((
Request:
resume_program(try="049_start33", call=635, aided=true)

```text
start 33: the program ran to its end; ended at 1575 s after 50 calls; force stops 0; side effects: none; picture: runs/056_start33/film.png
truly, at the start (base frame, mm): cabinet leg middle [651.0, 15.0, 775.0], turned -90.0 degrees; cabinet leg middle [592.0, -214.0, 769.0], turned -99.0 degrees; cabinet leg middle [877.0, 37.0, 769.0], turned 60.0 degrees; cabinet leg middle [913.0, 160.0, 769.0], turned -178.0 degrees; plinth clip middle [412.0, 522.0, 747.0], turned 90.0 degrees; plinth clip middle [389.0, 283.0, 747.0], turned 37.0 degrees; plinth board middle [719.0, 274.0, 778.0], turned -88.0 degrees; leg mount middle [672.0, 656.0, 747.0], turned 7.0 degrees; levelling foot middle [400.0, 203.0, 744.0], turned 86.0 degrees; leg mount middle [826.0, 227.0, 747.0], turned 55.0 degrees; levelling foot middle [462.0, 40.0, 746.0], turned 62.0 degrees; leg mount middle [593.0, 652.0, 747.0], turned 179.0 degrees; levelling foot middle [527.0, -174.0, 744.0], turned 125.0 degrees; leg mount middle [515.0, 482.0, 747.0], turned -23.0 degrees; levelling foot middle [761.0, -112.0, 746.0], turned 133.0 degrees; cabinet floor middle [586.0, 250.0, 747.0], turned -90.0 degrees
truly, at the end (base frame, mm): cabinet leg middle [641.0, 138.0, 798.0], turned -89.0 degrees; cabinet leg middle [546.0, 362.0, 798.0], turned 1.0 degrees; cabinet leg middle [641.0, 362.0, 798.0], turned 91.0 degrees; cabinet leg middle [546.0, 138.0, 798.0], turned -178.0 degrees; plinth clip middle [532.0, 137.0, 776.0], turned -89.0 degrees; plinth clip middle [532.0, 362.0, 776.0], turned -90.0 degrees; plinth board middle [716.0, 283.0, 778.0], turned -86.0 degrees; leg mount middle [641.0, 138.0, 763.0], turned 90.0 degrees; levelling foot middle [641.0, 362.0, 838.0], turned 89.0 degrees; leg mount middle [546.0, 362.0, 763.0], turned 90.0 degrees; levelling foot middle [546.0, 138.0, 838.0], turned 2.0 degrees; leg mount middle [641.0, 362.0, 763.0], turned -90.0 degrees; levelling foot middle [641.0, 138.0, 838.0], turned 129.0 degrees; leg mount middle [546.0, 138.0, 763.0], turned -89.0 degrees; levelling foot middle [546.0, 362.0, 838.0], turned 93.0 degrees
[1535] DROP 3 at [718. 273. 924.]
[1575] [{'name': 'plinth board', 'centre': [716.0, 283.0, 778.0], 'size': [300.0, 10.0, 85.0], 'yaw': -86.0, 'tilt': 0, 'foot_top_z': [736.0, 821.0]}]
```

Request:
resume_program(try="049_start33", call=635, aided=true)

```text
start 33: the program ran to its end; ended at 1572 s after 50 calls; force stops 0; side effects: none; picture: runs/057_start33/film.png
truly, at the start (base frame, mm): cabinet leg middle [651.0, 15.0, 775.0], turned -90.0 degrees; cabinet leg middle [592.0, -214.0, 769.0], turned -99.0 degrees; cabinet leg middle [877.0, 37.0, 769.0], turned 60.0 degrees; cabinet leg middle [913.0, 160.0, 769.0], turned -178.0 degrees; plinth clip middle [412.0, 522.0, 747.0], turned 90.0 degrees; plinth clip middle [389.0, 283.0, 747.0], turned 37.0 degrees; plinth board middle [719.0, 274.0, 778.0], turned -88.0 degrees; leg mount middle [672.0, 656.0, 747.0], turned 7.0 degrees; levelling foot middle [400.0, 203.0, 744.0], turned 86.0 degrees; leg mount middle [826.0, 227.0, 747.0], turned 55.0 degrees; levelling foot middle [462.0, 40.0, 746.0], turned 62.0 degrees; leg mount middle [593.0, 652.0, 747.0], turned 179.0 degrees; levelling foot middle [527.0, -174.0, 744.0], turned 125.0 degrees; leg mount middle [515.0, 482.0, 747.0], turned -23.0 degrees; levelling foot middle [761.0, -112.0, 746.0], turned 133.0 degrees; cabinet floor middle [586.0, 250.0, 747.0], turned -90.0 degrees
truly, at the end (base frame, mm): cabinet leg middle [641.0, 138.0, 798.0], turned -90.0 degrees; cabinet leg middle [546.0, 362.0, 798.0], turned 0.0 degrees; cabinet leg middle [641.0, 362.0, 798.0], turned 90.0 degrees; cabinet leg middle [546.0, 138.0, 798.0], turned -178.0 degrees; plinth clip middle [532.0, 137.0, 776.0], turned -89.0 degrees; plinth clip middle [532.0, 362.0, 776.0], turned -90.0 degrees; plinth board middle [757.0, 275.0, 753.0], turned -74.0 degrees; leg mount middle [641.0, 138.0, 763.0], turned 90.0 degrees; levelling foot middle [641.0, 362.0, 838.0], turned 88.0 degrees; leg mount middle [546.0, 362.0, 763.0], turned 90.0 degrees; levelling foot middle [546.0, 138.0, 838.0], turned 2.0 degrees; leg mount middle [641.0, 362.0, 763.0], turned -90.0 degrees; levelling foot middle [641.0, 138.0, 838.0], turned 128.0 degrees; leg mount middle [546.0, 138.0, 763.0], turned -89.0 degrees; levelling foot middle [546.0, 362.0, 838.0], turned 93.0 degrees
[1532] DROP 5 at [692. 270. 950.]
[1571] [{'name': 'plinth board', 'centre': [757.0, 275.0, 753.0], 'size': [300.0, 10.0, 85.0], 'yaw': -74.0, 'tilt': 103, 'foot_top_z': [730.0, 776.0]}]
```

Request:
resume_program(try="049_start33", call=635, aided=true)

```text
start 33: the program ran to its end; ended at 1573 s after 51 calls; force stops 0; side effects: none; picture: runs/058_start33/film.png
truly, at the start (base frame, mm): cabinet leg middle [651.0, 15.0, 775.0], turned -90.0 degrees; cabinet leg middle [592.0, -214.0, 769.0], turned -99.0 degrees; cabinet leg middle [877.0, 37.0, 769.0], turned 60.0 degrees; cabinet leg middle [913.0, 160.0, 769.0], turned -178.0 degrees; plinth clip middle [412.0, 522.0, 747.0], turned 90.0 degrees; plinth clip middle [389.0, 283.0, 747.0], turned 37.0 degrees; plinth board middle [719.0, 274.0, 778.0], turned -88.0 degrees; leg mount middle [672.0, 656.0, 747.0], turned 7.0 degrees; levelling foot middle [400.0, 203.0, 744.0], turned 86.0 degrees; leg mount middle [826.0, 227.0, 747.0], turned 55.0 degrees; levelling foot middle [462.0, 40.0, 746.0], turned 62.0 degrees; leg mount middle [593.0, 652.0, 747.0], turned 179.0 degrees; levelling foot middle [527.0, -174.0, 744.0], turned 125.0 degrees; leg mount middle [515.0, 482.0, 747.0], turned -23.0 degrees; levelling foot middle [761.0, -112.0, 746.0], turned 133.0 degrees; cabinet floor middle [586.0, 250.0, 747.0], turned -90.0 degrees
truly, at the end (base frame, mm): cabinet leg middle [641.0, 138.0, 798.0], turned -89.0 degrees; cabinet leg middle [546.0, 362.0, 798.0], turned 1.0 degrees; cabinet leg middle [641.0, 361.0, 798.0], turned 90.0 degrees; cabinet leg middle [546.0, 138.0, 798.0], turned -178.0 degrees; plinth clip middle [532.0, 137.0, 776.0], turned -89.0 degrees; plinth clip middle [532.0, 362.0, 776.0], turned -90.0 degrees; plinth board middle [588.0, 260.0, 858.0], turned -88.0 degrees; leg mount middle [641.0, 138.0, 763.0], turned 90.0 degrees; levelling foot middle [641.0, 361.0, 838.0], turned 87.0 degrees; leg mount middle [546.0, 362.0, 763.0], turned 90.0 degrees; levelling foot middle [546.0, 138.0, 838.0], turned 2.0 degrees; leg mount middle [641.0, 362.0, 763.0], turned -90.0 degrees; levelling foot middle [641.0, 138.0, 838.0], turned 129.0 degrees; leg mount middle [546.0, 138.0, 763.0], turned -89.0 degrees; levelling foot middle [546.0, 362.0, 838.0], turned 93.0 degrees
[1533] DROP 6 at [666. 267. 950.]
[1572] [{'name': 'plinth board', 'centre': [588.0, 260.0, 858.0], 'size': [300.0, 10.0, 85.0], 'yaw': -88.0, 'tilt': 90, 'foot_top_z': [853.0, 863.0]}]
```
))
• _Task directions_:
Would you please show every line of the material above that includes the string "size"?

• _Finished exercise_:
[1575] [{'name': 'plinth board', 'centre': [716.0, 283.0, 778.0], 'size': [300.0, 10.0, 85.0], 'yaw': -86.0, 'tilt': 0, 'foot_top_z': [736.0, 821.0]}]
[1571] [{'name': 'plinth board', 'centre': [757.0, 275.0, 753.0], 'size': [300.0, 10.0, 85.0], 'yaw': -74.0, 'tilt': 103, 'foot_top_z': [730.0, 776.0]}]
[1572] [{'name': 'plinth board', 'centre': [588.0, 260.0, 858.0], 'size': [300.0, 10.0, 85.0], 'yaw': -88.0, 'tilt': 90, 'foot_top_z': [853.0, 863.0]}]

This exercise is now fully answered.